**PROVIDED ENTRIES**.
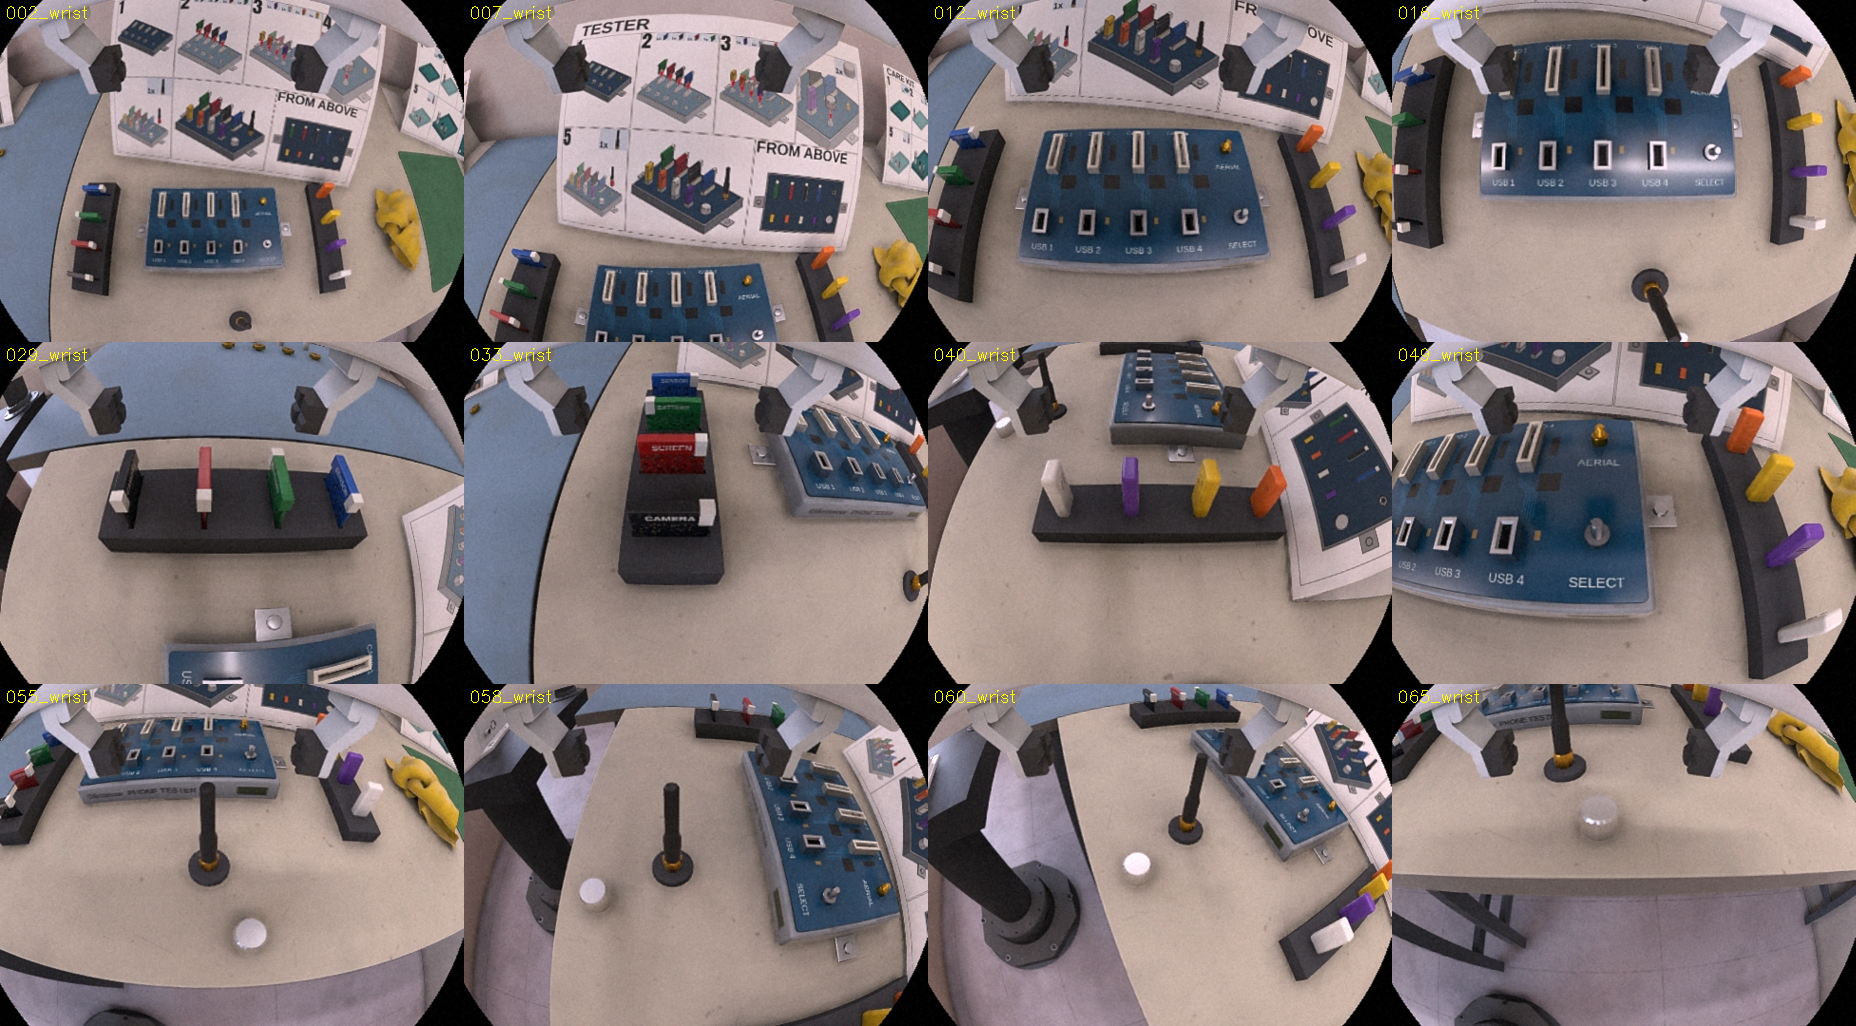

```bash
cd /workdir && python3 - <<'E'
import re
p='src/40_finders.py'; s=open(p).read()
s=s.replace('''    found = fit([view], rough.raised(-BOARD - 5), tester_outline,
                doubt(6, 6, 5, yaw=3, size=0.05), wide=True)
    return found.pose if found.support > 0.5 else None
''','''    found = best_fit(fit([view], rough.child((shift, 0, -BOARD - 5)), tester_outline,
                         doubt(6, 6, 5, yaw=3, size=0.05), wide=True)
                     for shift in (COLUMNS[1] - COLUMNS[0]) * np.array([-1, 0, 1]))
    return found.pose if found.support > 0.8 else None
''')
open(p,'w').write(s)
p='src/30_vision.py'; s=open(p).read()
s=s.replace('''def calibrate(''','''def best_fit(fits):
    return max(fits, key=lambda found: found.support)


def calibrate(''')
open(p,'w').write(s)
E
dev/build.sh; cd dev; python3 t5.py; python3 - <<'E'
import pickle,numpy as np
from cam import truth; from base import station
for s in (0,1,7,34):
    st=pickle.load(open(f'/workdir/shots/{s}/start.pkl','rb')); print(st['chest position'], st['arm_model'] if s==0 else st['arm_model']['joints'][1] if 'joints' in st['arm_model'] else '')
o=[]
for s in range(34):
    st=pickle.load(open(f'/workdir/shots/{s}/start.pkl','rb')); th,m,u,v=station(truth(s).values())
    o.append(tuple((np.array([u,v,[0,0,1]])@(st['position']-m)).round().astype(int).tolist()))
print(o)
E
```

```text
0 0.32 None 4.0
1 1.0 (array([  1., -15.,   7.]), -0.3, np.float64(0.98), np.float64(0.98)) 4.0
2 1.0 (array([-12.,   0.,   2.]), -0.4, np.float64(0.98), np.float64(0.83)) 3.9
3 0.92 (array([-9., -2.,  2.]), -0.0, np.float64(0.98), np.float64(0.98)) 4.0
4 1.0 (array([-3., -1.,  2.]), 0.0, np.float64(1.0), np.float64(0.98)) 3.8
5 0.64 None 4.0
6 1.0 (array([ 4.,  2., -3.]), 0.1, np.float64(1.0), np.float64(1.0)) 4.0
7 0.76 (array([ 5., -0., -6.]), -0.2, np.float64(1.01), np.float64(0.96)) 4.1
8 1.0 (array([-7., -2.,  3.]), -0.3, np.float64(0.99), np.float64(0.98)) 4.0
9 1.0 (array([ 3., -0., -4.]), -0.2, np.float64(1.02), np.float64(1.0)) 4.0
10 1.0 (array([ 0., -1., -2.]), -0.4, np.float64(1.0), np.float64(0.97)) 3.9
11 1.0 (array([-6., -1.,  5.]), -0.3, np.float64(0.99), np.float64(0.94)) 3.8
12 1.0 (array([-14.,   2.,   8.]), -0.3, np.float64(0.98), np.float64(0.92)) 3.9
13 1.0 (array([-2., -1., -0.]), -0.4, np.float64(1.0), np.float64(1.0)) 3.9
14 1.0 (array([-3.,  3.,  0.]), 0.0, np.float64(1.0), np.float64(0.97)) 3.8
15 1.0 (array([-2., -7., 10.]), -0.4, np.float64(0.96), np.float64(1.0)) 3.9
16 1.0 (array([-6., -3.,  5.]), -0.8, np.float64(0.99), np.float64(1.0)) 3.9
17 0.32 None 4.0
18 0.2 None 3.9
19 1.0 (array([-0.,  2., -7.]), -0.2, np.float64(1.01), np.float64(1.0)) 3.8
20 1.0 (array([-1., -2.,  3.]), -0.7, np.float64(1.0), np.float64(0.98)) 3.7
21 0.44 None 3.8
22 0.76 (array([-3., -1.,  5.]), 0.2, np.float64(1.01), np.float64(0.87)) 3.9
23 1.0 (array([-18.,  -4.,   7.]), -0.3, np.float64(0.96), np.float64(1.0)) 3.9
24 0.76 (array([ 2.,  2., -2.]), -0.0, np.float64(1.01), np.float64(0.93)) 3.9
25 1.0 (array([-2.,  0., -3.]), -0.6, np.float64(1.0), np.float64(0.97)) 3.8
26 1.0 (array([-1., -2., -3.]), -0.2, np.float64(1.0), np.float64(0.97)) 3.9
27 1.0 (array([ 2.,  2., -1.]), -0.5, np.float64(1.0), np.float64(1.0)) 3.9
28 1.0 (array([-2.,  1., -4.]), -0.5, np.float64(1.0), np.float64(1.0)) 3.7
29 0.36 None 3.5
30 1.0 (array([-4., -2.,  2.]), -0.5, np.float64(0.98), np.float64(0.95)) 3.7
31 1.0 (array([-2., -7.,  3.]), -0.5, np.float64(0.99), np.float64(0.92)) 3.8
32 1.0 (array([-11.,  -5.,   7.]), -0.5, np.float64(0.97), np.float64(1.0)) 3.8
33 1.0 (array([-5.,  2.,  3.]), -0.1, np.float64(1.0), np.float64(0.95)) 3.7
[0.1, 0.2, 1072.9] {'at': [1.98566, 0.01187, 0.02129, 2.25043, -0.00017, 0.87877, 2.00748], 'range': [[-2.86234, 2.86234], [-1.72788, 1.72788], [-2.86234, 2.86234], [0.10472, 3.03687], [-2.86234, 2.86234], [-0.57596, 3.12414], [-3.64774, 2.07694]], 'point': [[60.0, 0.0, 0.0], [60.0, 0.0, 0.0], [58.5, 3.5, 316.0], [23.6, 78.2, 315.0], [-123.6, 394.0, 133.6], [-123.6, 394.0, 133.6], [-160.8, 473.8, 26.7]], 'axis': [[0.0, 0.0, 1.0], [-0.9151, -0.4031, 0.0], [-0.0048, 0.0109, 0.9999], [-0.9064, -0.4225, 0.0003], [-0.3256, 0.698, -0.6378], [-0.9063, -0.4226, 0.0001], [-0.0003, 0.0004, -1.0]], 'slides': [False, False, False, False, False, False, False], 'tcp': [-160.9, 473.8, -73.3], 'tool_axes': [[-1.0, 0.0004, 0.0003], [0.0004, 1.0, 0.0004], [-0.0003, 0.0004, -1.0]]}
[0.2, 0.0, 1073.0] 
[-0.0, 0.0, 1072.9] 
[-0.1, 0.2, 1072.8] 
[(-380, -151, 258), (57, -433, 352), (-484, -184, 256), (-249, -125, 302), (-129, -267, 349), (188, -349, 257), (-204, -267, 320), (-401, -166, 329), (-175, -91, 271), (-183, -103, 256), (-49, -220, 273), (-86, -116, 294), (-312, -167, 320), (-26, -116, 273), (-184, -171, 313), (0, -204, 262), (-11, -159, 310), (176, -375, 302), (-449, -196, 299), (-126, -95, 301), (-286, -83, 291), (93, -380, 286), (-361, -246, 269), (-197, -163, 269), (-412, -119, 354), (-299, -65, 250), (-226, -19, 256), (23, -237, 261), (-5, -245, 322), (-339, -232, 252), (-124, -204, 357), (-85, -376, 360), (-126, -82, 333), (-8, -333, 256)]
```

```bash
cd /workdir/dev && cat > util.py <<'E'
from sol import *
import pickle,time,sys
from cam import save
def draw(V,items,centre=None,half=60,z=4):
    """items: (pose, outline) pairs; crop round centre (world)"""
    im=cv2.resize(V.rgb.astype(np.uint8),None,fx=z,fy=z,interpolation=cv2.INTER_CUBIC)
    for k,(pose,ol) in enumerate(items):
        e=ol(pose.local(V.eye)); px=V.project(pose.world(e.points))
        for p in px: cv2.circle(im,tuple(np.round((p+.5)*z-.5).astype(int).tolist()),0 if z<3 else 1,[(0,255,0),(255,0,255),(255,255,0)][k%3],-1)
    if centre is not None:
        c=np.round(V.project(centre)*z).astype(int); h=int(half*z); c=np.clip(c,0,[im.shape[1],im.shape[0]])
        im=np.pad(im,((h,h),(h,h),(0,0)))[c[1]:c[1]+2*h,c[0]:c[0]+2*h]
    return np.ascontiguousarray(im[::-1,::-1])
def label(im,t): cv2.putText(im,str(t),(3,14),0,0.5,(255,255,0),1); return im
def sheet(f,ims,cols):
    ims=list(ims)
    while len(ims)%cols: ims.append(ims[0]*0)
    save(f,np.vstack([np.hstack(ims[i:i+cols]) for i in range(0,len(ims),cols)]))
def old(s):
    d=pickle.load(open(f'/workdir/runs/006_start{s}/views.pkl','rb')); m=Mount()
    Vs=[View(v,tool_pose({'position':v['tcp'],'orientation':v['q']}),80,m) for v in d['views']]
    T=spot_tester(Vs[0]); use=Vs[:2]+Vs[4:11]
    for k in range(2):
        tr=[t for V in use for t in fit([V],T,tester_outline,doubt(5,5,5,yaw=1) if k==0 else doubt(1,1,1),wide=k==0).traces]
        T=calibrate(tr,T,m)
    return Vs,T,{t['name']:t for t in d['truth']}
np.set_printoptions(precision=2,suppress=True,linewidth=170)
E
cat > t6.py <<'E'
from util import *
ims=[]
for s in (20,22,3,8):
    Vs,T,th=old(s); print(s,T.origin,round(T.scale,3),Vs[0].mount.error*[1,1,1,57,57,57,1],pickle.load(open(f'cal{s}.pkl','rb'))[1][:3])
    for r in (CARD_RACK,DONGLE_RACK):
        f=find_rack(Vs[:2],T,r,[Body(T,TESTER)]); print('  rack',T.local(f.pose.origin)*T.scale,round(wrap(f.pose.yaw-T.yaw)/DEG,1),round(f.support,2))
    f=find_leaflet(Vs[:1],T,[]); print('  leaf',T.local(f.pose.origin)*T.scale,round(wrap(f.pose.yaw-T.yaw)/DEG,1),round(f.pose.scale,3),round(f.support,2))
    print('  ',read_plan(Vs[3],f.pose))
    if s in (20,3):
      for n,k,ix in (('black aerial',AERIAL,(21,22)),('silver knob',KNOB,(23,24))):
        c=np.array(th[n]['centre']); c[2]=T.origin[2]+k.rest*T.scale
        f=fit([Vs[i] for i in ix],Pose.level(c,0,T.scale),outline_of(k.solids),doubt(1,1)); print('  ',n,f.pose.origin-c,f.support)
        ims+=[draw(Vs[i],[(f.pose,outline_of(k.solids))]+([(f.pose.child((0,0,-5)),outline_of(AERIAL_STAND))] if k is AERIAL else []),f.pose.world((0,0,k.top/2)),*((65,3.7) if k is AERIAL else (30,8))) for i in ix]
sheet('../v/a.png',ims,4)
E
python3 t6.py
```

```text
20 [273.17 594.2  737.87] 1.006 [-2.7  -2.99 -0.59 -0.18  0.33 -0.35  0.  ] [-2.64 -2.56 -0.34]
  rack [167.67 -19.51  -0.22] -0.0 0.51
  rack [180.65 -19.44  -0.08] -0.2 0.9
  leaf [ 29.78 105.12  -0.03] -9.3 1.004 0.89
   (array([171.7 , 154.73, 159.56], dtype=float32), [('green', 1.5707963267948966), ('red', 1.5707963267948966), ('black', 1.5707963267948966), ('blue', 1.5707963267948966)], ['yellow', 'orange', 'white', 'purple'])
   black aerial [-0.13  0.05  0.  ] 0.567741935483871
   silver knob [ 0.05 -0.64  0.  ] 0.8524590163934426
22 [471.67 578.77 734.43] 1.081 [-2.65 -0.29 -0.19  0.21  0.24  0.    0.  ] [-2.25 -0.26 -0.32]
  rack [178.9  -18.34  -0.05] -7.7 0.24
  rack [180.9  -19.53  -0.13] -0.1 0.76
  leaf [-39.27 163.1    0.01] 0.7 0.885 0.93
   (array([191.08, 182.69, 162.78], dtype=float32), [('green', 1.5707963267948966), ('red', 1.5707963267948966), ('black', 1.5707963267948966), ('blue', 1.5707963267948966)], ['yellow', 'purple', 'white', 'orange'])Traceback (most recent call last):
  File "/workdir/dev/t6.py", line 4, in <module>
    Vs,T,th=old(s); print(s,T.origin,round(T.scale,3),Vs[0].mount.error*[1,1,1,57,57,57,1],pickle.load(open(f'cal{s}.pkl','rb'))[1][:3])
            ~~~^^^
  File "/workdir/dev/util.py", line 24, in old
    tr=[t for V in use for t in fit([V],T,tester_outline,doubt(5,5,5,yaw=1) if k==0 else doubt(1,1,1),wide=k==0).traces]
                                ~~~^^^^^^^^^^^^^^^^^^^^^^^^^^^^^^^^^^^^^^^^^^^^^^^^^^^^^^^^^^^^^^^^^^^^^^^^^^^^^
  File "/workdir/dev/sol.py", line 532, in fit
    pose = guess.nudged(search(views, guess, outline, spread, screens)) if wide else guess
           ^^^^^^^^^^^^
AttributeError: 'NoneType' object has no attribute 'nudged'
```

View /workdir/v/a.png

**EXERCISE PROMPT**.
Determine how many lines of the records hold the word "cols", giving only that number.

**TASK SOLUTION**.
3